Les mécanismes, dynamiques ou lents, de la machine à remonter le temps et briser les espaces qui ont aidé à cette quête ont montré que les racines anciennes de l’histoire familiale ne se trouvaient pas à Oran, lieu de naissance de mon grand-père ou de mon père, ni dans la ville marocaine de Tétouan, où naquirent mes bisaïeuls, mais en Espagne d’où furent expulsés leurs ancêtres en 1492. Ils ont dévoilé des aïeux au parcours exemplaire, leur façon de vivre ou de survivre, les causes de leurs pérégrinations et les motifs de leur installation au Maroc et en Algérie. Ils ont aussi aidé à saisir les raisons de leur naturalisation française dans une période de l’Algérie coloniale que troublait la haine antijuive. Ces éclaircissements expliquent la destinée actuelle de nombre de descendants répartis aujourd’hui dans divers pays du monde.

L’histoire, parfois surprenante de ces anciens, portée à la connaissance de tous, et en particulier de mes chers Samuel, Judith, Liora, Sacha, Lea, Charlotte, Ruben, Solal, Jérémy, Noa, Abraham, laisse apparaître des épisodes inconnus renseignant fortement sur ce parcours familial. En le donnant à connaître, il s’agit de rappeler la mémoire de ces ancêtres et de leur rendre le juste et tendre hommage d’une descendante reconnaissante.

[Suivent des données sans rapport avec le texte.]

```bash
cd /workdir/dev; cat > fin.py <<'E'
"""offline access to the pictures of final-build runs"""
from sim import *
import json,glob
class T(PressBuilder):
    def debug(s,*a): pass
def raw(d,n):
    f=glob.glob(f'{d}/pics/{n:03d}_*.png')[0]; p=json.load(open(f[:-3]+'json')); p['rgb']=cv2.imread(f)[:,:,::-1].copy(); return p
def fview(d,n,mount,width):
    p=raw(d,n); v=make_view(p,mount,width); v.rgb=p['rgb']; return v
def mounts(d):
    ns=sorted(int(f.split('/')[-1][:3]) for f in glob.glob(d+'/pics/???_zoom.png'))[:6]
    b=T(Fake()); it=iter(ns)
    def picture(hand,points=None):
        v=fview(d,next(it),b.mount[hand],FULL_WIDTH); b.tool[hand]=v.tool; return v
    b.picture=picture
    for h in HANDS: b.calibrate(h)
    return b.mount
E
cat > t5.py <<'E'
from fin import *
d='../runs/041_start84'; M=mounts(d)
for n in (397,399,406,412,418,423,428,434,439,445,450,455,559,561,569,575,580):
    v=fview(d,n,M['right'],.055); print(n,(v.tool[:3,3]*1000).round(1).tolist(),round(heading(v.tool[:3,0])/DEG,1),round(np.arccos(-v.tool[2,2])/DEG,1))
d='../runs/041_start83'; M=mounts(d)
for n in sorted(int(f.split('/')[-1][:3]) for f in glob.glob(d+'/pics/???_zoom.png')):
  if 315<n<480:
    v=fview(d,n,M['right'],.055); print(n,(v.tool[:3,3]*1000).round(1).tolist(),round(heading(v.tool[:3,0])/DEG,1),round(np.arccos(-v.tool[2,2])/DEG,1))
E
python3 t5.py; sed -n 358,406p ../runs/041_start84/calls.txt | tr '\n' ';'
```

Mon témoignage de gratitude est destiné bien sûr à ces aïeux que je n’ai pas tous connus. Sans eux et leurs choix de vie, leur intelligence et leur courage, leur détermination et leur confiance en l’avenir, leurs prises de risques et leur foi dans leur identité millénaire, leur travail assidu et leur engagement en faveur du progrès, leurs souffrances endurées et leur résilience salvatrice, je n’aurais pas existé et je ne serais pas qui je suis. Ma reconnaissance s’adresse en premier lieu, à mon père, Jacob, dont la bonté et la bienveillance ont toujours guidé mon éducation, mes pensées et mes actes. Je veux lui affirmer tout mon amour filial car cette quête du passé et ces investigations ne relèvent pas tant de l’obligation ni du devoir de mémoire que de l’immense affection que je lui conserve toujours malgré son absence. Les recherches sur ce parcours resteront une manifestation de la richesse et de la profondeur des liens qui nous ont unis. Elles demeureront une marque de l’amour et de l’intérêt qu’il m’a continuellement manifestée, ainsi que la manifestation de l’affection et de la confiance, que je lui ai toujours portées.

Mon père Jacob, dit Jacques, Serruya, né le 10 avril 1920 à Oran, Algérie, semblait, jusqu’à ce funeste jour de sa disparition, le 20 mai 1999, à Angers, être le dépositaire infaillible et intemporel de cette mémoire familiale et de son patrimoine culturel et historique. Cette croyance me satisfaisait et j’y voyais une normalité ou une banalité. J’appréhendais en effet ce parcours comme une « histoire banale » avec l’indifférence insouciante de l’habitude, voire avec désintérêt et certainement avec un évident manque de curiosité de la chose familiale. Certes, jeune, je priorisais réussite scolaire ou universitaire, préoccupations personnelles ou sociales, situation professionnelle ou familiale qui laissaient alors peu de temps pour m’attarder sur un passé révolu ne paraissant pas entretenir de rapports avec un présent sans cesse orienté vers un futur que je tentais surtout de construire.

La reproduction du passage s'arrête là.